Relativistically Invariant Tensors

[The_Duck]

In special relativity, the metric tensor is invariant under Lorentz transformations:

$$\Lambda^\alpha{}_\mu \Lambda^\beta{}_\nu g^{\mu \nu} = g^{\alpha \beta}$$

Is this the unique rank 2 tensor with this property, up to a scaling factor? How would I go about proving that?

I know that two rank 4 tensors with this property are the completely antisymmetric $$\epsilon^{\mu \nu \sigma \rho}$$ and the completely symmetric $$(g^{\mu \nu} g^{\sigma \rho} + g^{\mu \sigma} g^{\nu \rho} + g^{\mu \rho} g^{\nu \sigma})$$. My guess is that any rank 4 tensor invariant under Lorentz transformations is a linear combination of these two. I haven't been able to prove that, though. Any hints?

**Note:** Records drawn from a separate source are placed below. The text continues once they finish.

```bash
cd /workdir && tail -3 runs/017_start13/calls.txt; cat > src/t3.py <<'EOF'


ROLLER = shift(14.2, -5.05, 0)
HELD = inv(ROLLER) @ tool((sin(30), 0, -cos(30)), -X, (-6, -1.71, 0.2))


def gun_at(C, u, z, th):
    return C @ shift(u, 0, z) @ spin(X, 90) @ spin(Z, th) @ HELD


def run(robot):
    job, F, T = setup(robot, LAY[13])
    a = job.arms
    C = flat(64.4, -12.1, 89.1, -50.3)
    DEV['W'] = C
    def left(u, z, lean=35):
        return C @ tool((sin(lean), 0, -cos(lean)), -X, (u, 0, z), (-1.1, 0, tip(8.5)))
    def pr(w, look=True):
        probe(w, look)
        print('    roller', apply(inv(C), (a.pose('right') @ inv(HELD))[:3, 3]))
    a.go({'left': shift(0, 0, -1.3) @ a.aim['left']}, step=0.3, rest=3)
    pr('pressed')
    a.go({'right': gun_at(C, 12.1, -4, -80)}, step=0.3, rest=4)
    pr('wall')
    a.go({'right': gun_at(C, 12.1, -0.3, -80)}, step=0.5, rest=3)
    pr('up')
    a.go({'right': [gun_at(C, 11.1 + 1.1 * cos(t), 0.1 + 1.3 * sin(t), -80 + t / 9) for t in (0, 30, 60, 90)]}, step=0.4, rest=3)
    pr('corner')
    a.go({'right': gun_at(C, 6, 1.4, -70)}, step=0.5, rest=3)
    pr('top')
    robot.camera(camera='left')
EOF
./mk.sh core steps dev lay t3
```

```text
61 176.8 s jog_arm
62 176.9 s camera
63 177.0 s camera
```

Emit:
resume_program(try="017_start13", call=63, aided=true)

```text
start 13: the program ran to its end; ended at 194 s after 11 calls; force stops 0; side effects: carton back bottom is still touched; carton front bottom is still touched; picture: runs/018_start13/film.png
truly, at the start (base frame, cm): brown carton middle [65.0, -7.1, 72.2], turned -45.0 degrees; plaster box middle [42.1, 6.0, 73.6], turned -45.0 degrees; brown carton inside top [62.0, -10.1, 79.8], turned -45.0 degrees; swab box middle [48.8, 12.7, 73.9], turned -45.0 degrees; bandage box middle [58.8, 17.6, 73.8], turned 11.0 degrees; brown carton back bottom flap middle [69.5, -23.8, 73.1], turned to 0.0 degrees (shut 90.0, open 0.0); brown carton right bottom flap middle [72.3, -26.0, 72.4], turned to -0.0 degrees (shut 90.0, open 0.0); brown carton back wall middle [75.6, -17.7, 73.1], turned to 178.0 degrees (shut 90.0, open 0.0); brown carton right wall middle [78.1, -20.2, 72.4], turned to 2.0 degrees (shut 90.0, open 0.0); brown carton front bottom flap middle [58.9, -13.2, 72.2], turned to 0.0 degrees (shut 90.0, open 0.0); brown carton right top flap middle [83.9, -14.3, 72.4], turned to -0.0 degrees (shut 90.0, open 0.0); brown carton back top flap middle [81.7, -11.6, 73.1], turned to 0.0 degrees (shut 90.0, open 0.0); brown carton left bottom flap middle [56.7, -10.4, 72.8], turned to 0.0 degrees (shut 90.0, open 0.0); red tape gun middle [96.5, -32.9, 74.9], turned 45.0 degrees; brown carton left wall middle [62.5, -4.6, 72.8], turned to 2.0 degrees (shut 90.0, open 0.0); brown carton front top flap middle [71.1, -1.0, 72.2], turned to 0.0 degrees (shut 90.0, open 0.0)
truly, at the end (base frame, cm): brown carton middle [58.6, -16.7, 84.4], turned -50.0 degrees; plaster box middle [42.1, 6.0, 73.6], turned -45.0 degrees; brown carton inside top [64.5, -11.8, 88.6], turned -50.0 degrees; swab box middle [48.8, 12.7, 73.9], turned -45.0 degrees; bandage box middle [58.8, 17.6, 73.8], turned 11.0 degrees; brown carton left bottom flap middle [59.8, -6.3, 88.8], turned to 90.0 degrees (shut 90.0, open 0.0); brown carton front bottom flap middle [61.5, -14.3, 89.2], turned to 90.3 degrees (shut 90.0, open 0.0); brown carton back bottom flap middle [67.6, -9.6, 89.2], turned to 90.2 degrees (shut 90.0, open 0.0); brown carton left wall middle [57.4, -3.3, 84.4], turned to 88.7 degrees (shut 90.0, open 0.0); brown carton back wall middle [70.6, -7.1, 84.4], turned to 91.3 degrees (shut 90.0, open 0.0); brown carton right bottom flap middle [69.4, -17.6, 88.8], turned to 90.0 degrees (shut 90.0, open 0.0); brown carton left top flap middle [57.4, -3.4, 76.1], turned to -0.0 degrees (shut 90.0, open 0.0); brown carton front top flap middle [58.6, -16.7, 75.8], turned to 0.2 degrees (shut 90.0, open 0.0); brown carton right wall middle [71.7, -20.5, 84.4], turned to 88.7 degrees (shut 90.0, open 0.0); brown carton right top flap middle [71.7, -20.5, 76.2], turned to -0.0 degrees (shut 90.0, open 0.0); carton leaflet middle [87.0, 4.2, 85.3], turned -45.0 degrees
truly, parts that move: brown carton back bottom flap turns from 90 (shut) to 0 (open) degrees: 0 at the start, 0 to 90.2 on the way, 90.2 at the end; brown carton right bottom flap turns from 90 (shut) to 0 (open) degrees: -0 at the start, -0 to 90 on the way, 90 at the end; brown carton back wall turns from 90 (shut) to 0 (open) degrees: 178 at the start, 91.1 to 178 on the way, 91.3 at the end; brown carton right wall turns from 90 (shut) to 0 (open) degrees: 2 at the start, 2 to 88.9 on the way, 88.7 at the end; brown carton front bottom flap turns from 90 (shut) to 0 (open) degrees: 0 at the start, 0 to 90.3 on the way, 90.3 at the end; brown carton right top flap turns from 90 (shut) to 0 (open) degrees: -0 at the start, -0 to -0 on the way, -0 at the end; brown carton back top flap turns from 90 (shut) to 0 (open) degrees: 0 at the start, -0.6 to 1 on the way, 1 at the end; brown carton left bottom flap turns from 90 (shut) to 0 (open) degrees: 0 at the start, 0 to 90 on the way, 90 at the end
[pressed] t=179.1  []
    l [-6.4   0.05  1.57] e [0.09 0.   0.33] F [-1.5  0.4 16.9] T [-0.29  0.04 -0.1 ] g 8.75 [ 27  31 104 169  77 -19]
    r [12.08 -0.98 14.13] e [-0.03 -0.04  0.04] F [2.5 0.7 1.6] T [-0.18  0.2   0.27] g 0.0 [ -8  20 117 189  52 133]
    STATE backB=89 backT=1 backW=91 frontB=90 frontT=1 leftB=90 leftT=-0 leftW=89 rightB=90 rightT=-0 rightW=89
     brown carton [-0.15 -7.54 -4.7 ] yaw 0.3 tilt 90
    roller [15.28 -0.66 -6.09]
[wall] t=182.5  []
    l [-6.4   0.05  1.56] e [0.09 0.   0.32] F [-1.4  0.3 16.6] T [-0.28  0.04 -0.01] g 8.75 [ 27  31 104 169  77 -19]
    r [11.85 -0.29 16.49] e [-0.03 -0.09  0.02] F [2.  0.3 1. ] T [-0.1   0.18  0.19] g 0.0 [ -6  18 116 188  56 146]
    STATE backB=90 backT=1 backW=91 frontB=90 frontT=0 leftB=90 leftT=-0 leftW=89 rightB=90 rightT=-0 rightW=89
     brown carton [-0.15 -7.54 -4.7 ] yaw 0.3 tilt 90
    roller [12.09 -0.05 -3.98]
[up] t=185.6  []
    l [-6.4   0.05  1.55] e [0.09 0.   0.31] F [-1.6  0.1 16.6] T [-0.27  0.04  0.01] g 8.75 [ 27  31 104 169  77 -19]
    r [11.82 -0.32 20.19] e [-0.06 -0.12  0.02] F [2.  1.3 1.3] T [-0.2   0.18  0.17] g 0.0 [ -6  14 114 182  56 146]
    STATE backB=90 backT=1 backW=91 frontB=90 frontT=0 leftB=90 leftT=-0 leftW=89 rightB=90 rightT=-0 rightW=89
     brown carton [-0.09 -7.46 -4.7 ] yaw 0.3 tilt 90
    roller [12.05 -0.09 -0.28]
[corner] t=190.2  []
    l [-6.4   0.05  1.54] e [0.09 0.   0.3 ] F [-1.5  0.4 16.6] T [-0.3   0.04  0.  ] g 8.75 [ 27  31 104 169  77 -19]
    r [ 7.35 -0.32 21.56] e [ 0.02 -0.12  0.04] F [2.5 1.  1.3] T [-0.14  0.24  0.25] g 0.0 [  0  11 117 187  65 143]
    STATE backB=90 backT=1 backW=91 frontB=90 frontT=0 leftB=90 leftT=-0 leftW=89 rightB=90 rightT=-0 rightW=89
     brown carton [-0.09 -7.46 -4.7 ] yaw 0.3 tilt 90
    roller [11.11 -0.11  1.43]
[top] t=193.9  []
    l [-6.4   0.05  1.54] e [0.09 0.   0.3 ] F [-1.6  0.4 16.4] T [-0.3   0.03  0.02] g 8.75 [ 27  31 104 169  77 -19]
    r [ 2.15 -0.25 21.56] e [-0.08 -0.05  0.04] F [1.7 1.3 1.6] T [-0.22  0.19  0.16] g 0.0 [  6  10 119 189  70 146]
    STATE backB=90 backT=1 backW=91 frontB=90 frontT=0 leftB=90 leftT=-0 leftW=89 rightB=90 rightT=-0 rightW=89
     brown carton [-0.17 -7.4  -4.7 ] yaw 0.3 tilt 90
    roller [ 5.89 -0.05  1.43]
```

What about other ranks? I can see that for even ranks I can go on constructing completely symmetric relativistically invariant tensors from the metric tensor as for rank 4. I can also see that there is no invariant rank 1 tensor. My conjecture is that there are none of odd rank, and that except for the completely antisymmetric rank 4 tensor all such tensors are completely symmetric and built from the metric tensor much like the rank 4 one.

I'm asking about this because I just completed a homework problem which would have taken me about 3 fewer pages if I could have just said, "This completely symmetric tensor is invariant under Lorentz tranformation. Therefore it must have this form: ..."

 

[arkajad]

If g and g' are invariant then $g^{-1}g'$ commutes with all $\Lambda$ and therefore g' is proportional to g.

 

[The_Duck]

arkajad, thanks, I can see now why there is a unique rank 2 invariant. I've found that chapter 34 of Srednicki's QFT book talks about these "invariant symbols" so I will read that.